As promised in Part II of "Tale about a Tail," this post will give you more information than you ever wanted to know about the background of D. Harold Byrd. We may return to tracing Tail #N-17888 in a later post. What initially piqued an interest that motivated me to research D. Harold Byrd in greater depth were two facts I discovered about Byrd while researching the history of TUSCO:
  1. Byrd was born in a tiny town called Detroit in Red River County, Texas in 1900, and he graduated from the University of Texas in Austin in 1921, yet the college-degreed geologist had been made to look like a rube with the nickname "Dry Hole."
  2. His first big oil discovery in the Talco Field of northeast Texas led to partnership in a refinery in Mt. Pleasant, Titus County, Texas in 1937 with three other independent oilmen--Captain J.F. Lucey, Ralph Emerson Fair (who bought 5,000 acres near Camp Bullis at Boerne, Texas--developed by his heirs into Fair Oaks Ranch), and Jack Frost.
Towns in northeast Texas where Byrd, Wallace, Rainey and Witt families lived and worked
In addition to being the site for the Talco Refinery, Mt. Pleasant, for those who aren't up on Texas trivia, was once the hometown of LBJ's favorite assassin, Mac Wallace. Just north of Mt. Pleasant is Red River County, where a significant number of lives in Mac's history converged. His father Alvin Wallace had been born in Mt. Pleasant and began his career as a concrete contractor there. He built roads and bridges in partnership with Mac's uncle, Leonard Roy Bowden, a brother of Alvin's sister Nellie.

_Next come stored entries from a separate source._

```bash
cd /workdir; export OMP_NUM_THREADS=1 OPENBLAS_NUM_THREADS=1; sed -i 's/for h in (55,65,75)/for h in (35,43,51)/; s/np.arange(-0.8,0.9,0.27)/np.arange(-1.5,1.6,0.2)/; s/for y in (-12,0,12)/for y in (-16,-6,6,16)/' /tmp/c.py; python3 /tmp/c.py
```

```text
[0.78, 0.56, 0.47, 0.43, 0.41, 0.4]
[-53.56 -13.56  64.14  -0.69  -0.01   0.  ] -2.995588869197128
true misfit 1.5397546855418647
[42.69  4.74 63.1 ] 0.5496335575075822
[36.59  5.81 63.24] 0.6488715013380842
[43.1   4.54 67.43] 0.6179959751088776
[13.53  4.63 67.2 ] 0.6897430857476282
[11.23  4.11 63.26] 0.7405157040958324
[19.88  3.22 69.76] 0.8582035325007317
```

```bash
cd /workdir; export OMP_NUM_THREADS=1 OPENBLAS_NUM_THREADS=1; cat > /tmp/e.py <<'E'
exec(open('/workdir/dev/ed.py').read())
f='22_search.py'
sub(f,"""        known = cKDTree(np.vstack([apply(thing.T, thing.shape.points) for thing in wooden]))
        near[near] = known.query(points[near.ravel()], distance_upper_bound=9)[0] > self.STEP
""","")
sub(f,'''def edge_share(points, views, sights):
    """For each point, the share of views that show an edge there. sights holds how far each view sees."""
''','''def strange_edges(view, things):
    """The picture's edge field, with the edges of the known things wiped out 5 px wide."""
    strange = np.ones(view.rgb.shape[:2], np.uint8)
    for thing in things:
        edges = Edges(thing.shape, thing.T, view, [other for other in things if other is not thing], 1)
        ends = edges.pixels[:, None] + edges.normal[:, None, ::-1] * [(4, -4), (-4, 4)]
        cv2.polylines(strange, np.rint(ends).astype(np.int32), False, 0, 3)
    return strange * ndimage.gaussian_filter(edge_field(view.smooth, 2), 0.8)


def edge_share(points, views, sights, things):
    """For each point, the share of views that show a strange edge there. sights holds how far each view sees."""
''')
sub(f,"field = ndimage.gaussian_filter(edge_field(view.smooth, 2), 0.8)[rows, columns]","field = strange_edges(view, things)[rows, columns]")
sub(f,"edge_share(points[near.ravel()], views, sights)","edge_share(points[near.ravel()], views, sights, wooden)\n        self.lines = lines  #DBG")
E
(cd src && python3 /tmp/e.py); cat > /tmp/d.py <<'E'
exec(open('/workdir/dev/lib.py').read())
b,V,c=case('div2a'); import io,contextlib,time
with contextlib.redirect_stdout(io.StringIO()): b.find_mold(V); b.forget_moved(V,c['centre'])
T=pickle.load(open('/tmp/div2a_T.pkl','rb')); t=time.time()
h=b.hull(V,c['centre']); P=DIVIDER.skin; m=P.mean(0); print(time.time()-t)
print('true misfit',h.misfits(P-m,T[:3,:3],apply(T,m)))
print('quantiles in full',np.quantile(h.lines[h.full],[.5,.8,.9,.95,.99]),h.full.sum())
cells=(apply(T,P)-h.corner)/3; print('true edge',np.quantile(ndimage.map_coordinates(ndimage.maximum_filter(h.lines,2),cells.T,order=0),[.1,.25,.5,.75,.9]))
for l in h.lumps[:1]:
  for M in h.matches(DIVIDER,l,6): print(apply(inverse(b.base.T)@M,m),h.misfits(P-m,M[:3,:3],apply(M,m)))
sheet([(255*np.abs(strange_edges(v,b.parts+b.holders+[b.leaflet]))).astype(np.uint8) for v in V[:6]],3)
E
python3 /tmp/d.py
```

Nellie Arlene Wallace had married in 1914, and both her husband and brother were farmers in Titus County, before they left for WWI. Upon their return, they formed a road-paving company called Wallace & Bowden to bid on government road and bridge contracts. The asphalt produced by the Talco Refinery would have been a cheap source of road material for their business, although they also were concrete contractors.

In order to expand their business, Wallace and Bowden moved to the city, to an office address at East Grand Avenue near the Mt. Auburn Elementary School. Both the Wallace and Bowden families lived nearby. Mac Wallace was a 1938 graduate of Woodrow Wilson High School in the Mt. Auburn area of Dallas.

He joined the Marine Corps after graduation and on November 3, 1939 was aboard the U.S.S. Holland, a submarine based in San Diego. From there it appears he was shipped to Hawaii. According to Joan Mellen, in 1938 Mac had injured his lumbar spine playing quarterback for Woodrow Wilson High School and required spinal surgery. After joining the Marines, he reinjured his back in a fall on the USS Lexington on June 27, 1940 and was discharged two months later.

He enrolled in the spring semester of 1941 at the University of Texas, where in 1943 he was shown as a member of the student assembly and was elected president of the Students Association in 1944. He was also one of eight men selected to the UT secret society known as the Friars Society, as well as a member of the elite Tejas Club. The Friars had been created in 1911, and until 1949 they never selected more than  four new members per semester. Notables in the Friars, according to their website, included
  • Arno Nowotny, fall 1925
  • Cecil Bernard Smith, spring 1927
  • Allan Shivers, spring 1931*
  • Joe R. Greenhill, spring 1936
  • Jake Pickle, spring 1937
  • John B. Connally, spring 1938 *
  • Dolph Briscoe, Jr., spring 1942*
  • Jack B. Brooks, spring 1943
  • Malcolm (Mac) Wallace, spring 1944
  • Horace Busby, spring 1945 
  • Theodore Strauss, spring 1945
  • Ronnie Dugger, fall 1950
  • Lloyd Hand, spring 1951
  • Barr McClellan, fall 1960
  • Fred Hofheinz, spring 1960
The three men marked with asterisks * would become Texas governors. Greenhill would serve many years on the Texas Supreme Court, while Jake Pickle and Jack B. Brook would serve for many years in the U.S. Congress and be closely associated with LBJ. Notowtny and Smith will be discussed in a later post for their role in organizing the UT Cowboys.
Walt Brown referred to Notwotny in 1998 as "future Dean of Men at the University of Texas and alleged CIA recruiter at UofT."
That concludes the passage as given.